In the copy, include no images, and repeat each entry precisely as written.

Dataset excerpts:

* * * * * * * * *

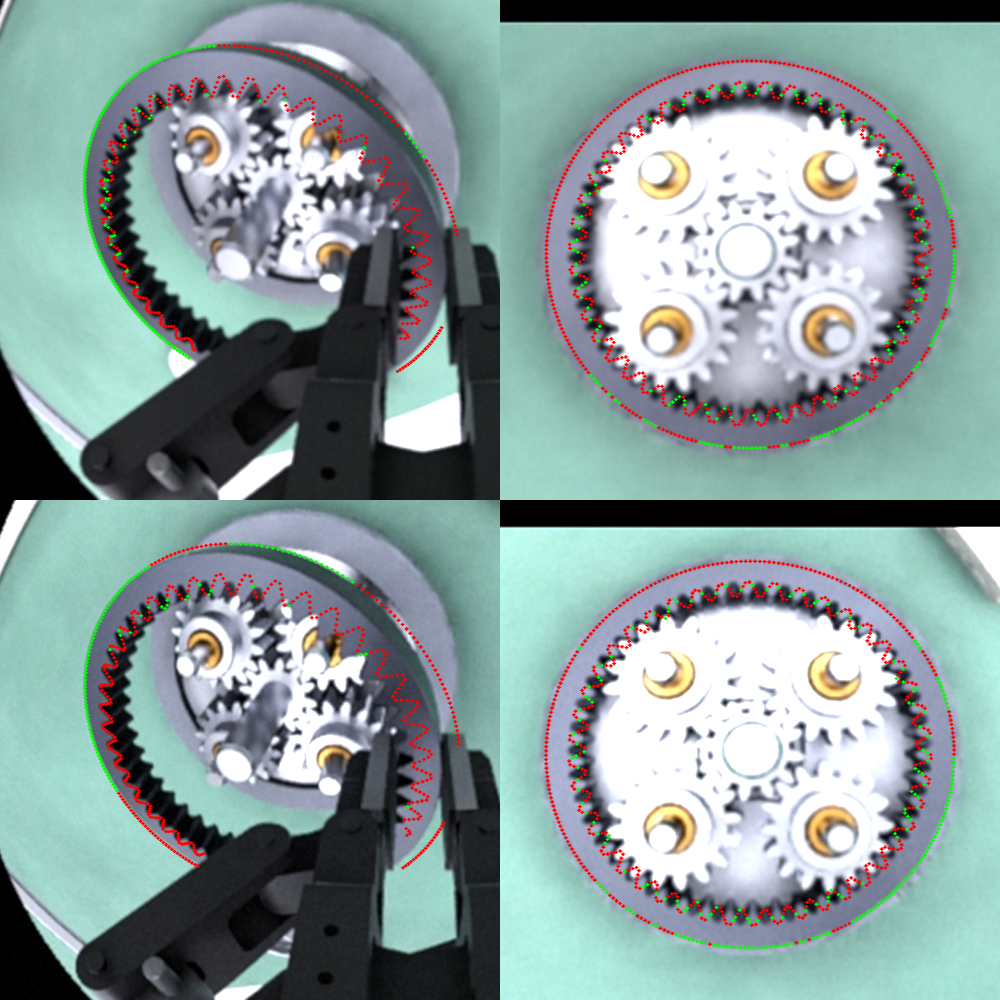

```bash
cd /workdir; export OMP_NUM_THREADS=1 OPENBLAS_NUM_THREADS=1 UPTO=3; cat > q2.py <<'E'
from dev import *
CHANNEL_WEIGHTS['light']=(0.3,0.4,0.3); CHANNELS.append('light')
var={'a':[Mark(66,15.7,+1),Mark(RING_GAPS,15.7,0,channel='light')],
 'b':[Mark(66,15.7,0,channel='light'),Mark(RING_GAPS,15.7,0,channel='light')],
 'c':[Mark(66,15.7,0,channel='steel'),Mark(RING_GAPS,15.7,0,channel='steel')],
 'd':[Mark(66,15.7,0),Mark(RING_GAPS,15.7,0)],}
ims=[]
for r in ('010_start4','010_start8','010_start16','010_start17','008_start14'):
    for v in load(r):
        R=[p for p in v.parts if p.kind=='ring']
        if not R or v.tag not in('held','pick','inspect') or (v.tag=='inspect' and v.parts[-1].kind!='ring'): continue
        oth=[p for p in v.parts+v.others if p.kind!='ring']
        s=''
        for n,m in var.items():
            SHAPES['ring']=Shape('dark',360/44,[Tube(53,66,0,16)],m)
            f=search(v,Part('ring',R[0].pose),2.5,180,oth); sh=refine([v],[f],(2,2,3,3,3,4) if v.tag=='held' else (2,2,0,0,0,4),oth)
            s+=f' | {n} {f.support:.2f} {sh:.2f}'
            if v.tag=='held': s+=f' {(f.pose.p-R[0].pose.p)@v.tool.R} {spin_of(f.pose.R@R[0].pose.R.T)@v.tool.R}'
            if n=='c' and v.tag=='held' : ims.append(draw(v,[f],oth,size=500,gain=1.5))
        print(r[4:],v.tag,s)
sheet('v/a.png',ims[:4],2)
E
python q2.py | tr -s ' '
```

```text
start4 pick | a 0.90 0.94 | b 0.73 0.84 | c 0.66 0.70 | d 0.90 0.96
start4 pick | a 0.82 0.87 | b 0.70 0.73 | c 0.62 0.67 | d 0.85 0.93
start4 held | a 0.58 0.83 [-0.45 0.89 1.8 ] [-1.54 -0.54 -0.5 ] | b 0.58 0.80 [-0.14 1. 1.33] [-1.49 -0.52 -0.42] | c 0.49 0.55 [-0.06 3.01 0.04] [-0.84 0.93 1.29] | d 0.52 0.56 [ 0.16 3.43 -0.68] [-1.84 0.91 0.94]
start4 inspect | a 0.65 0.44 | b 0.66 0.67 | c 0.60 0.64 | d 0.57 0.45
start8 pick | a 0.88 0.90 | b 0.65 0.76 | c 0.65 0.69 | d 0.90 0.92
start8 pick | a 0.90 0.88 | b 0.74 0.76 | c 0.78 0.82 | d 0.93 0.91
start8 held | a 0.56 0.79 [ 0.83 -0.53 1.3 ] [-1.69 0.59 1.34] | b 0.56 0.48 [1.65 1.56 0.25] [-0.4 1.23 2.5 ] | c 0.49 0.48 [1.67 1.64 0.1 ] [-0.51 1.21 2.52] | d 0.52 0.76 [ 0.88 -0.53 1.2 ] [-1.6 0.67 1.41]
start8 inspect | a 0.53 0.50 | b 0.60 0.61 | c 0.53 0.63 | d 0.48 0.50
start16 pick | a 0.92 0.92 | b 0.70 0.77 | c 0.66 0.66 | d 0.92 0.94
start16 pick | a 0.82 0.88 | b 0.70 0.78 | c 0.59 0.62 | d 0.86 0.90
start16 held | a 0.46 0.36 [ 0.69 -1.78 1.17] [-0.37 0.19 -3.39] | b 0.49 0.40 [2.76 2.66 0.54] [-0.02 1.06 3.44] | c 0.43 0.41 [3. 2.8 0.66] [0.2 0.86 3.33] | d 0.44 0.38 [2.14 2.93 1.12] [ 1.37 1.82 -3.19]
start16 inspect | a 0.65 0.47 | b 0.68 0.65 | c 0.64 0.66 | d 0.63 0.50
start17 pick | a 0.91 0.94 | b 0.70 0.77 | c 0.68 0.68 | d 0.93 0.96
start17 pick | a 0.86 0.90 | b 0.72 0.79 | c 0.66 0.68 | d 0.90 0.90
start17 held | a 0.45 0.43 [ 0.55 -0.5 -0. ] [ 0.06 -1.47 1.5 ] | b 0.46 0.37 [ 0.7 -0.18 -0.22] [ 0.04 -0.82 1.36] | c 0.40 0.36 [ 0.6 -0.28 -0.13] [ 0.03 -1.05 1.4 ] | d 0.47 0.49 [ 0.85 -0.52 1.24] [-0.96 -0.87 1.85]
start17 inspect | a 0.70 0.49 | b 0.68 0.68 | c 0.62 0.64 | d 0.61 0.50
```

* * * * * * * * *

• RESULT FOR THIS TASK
```bash
cd /workdir; export OMP_NUM_THREADS=1 OPENBLAS_NUM_THREADS=1 UPTO=3; cat > q2.py <<'E'
from dev import *
CHANNEL_WEIGHTS['light']=(0.3,0.4,0.3); CHANNELS.append('light')
var={'a':[Mark(66,15.7,+1),Mark(RING_GAPS,15.7,0,channel='light')],
 'b':[Mark(66,15.7,0,channel='light'),Mark(RING_GAPS,15.7,0,channel='light')],
 'c':[Mark(66,15.7,0,channel='steel'),Mark(RING_GAPS,15.7,0,channel='steel')],
 'd':[Mark(66,15.7,0),Mark(RING_GAPS,15.7,0)],}
ims=[]
for r in ('010_start4','010_start8','010_start16','010_start17','008_start14'):
    for v in load(r):
        R=[p for p in v.parts if p.kind=='ring']
        if not R or v.tag not in('held','pick','inspect') or (v.tag=='inspect' and v.parts[-1].kind!='ring'): continue
        oth=[p for p in v.parts+v.others if p.kind!='ring']
        s=''
        for n,m in var.items():
            SHAPES['ring']=Shape('dark',360/44,[Tube(53,66,0,16)],m)
            f=search(v,Part('ring',R[0].pose),2.5,180,oth); sh=refine([v],[f],(2,2,3,3,3,4) if v.tag=='held' else (2,2,0,0,0,4),oth)
            s+=f' | {n} {f.support:.2f} {sh:.2f}'
            if v.tag=='held': s+=f' {(f.pose.p-R[0].pose.p)@v.tool.R} {spin_of(f.pose.R@R[0].pose.R.T)@v.tool.R}'
            if n=='c' and v.tag=='held' : ims.append(draw(v,[f],oth,size=500,gain=1.5))
        print(r[4:],v.tag,s)
sheet('v/a.png',ims[:4],2)
E
python q2.py | tr -s ' '
```

```text
start4 pick | a 0.90 0.94 | b 0.73 0.84 | c 0.66 0.70 | d 0.90 0.96
start4 pick | a 0.82 0.87 | b 0.70 0.73 | c 0.62 0.67 | d 0.85 0.93
start4 held | a 0.58 0.83 [-0.45 0.89 1.8 ] [-1.54 -0.54 -0.5 ] | b 0.58 0.80 [-0.14 1. 1.33] [-1.49 -0.52 -0.42] | c 0.49 0.55 [-0.06 3.01 0.04] [-0.84 0.93 1.29] | d 0.52 0.56 [ 0.16 3.43 -0.68] [-1.84 0.91 0.94]
start4 inspect | a 0.65 0.44 | b 0.66 0.67 | c 0.60 0.64 | d 0.57 0.45
start8 pick | a 0.88 0.90 | b 0.65 0.76 | c 0.65 0.69 | d 0.90 0.92
start8 pick | a 0.90 0.88 | b 0.74 0.76 | c 0.78 0.82 | d 0.93 0.91
start8 held | a 0.56 0.79 [ 0.83 -0.53 1.3 ] [-1.69 0.59 1.34] | b 0.56 0.48 [1.65 1.56 0.25] [-0.4 1.23 2.5 ] | c 0.49 0.48 [1.67 1.64 0.1 ] [-0.51 1.21 2.52] | d 0.52 0.76 [ 0.88 -0.53 1.2 ] [-1.6 0.67 1.41]
start8 inspect | a 0.53 0.50 | b 0.60 0.61 | c 0.53 0.63 | d 0.48 0.50
start16 pick | a 0.92 0.92 | b 0.70 0.77 | c 0.66 0.66 | d 0.92 0.94
start16 pick | a 0.82 0.88 | b 0.70 0.78 | c 0.59 0.62 | d 0.86 0.90
start16 held | a 0.46 0.36 [ 0.69 -1.78 1.17] [-0.37 0.19 -3.39] | b 0.49 0.40 [2.76 2.66 0.54] [-0.02 1.06 3.44] | c 0.43 0.41 [3. 2.8 0.66] [0.2 0.86 3.33] | d 0.44 0.38 [2.14 2.93 1.12] [ 1.37 1.82 -3.19]
start16 inspect | a 0.65 0.47 | b 0.68 0.65 | c 0.64 0.66 | d 0.63 0.50
start17 pick | a 0.91 0.94 | b 0.70 0.77 | c 0.68 0.68 | d 0.93 0.96
start17 pick | a 0.86 0.90 | b 0.72 0.79 | c 0.66 0.68 | d 0.90 0.90
start17 held | a 0.45 0.43 [ 0.55 -0.5 -0. ] [ 0.06 -1.47 1.5 ] | b 0.46 0.37 [ 0.7 -0.18 -0.22] [ 0.04 -0.82 1.36] | c 0.40 0.36 [ 0.6 -0.28 -0.13] [ 0.03 -1.05 1.4 ] | d 0.47 0.49 [ 0.85 -0.52 1.24] [-0.96 -0.87 1.85]
start17 inspect | a 0.70 0.49 | b 0.68 0.68 | c 0.62 0.64 | d 0.61 0.50
```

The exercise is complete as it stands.